I was confused because it's never explicitly stated where and/or when this book is set. There are elves and dragons and invisible boys, but one of the elves wears an Italian suit. I don't recall any of the characters mentioned being plain vanilla humans (although I think Jane was perceived as one?), but the young ones (those not enslaved in factories, at least) still have to go to school. And the teind is a thing, treated alarmingly like The Bachelorette. But, again, I could appreciate the craft, whether I enjoyed it or not.

It was when Jane, our heroine who allies herself with the title's iron dragon, gets out into the world and into school that the book took a sharp downward turn for me. It actually got darker and darker – the world that this is set in is a horrifying, dismal, dangerous, ugly place, and Jane – understandably not a sweet and wholesome girl to start with – adapts to the horror and darkness and danger in ways that made her more and more difficult to read about. A line which perfectly captured it was "For all that she’d had no great expectations for it, sex was turning out to be even more squalid, tawdry, and cynical than she had suspected it would." I gave up somewhere around the 50% point, I believe – I just couldn't push through.

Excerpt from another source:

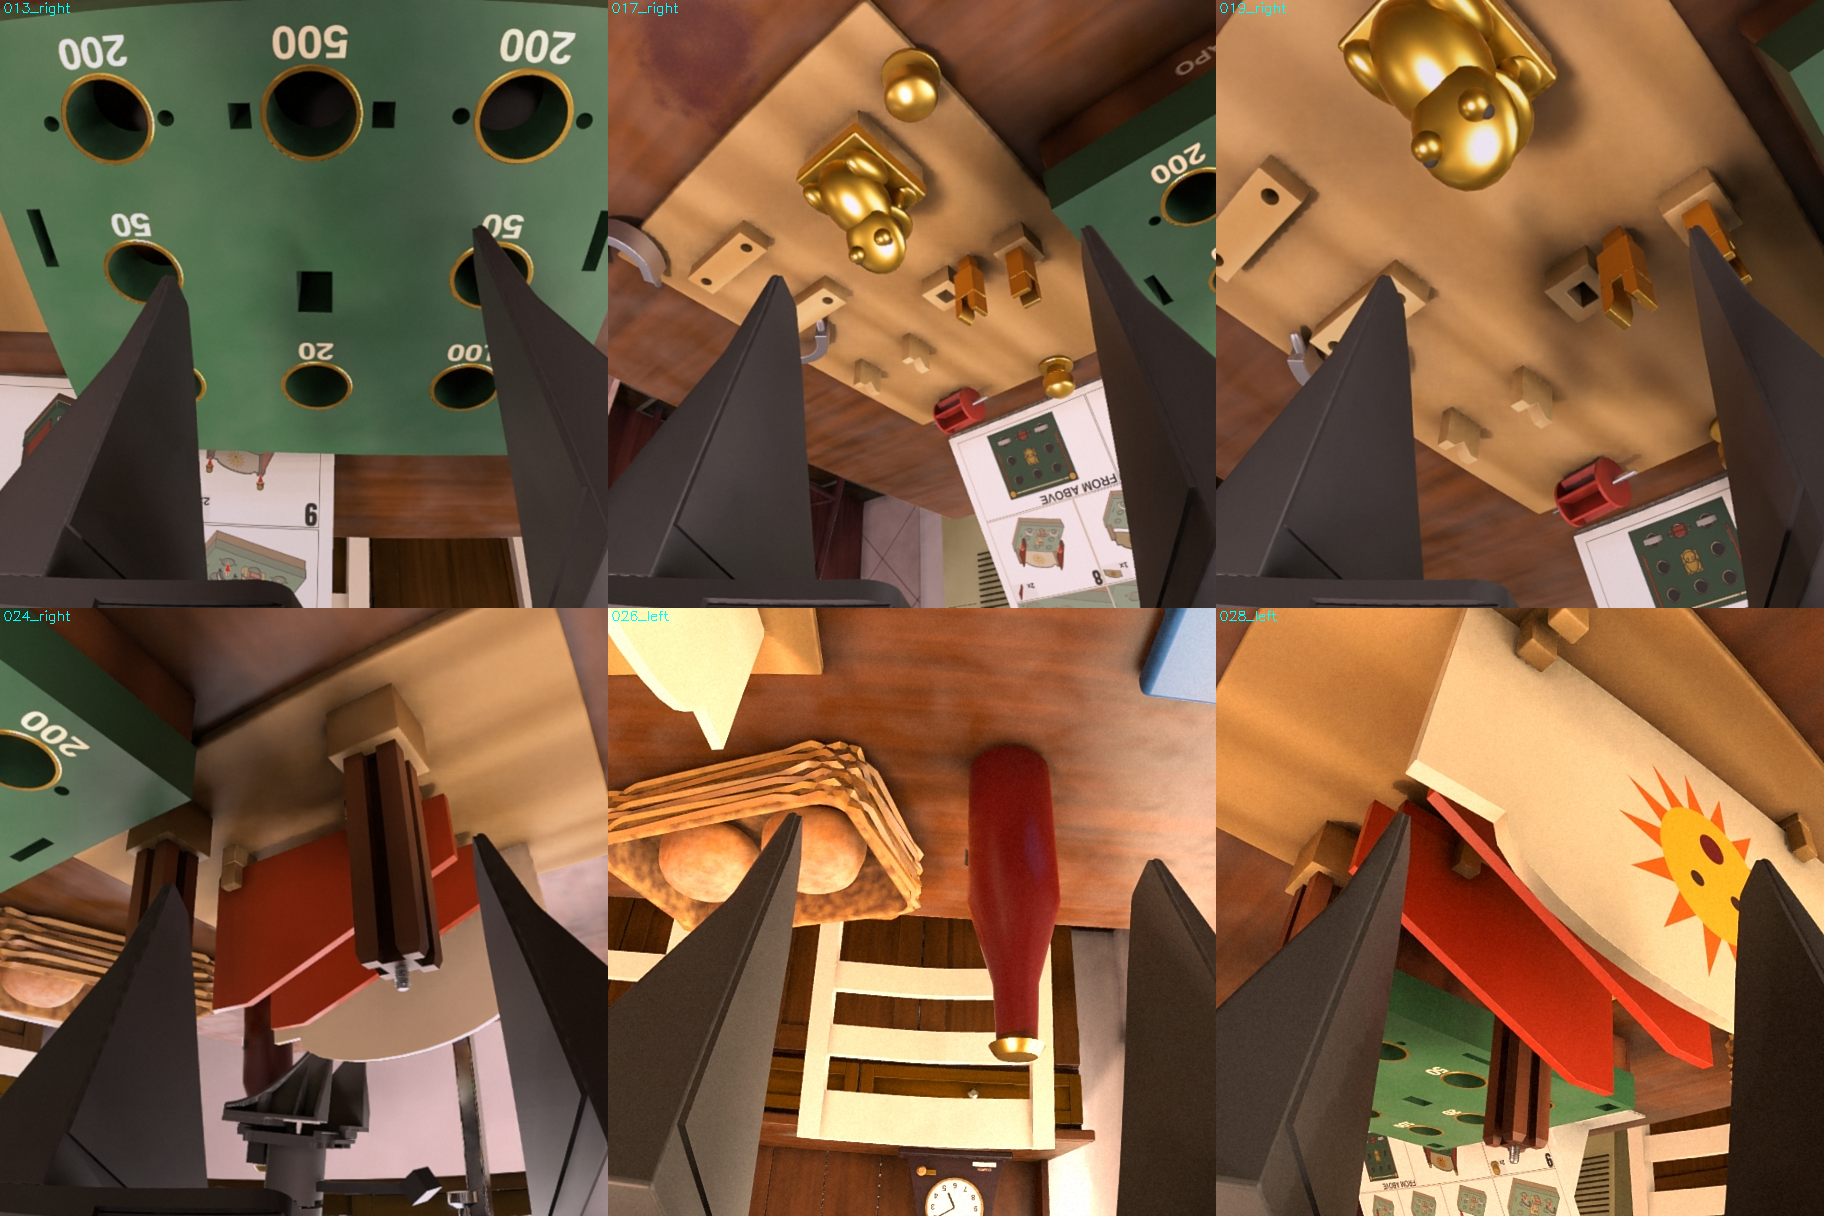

This is not due to the book – it's a case of "it's not you it's me". I just didn't enjoy it. My decision about rating a book I don't finish is always case by case. There are times I won't leave a rating. If the book is dreadful enough that I can't or just won't finish it, I'm not going to hesitate to express that in the rating: it's usually going to be a single star. If I fail to finish a book because it's simply not to my taste, it's usually two-starrer. I think I'm just going to leave this one starless – what I appreciated was very good. The rise and fall of the meryons was marvelous. I am sorry not to find out what happens. But I got out because I was beginning to feel soiled reading it.

A quote and an idea that I did love:
“So you’re saying … that I’m living a story in which I don’t get financial aid? Is that it?”
He shook his head. “It’s not you. The secretary is living a story in which she doesn’t give you financial aid. It’s a subtle distinction, but a crucial one. It gives you an out.”

The usual disclaimer: I received this book via Netgalley for review.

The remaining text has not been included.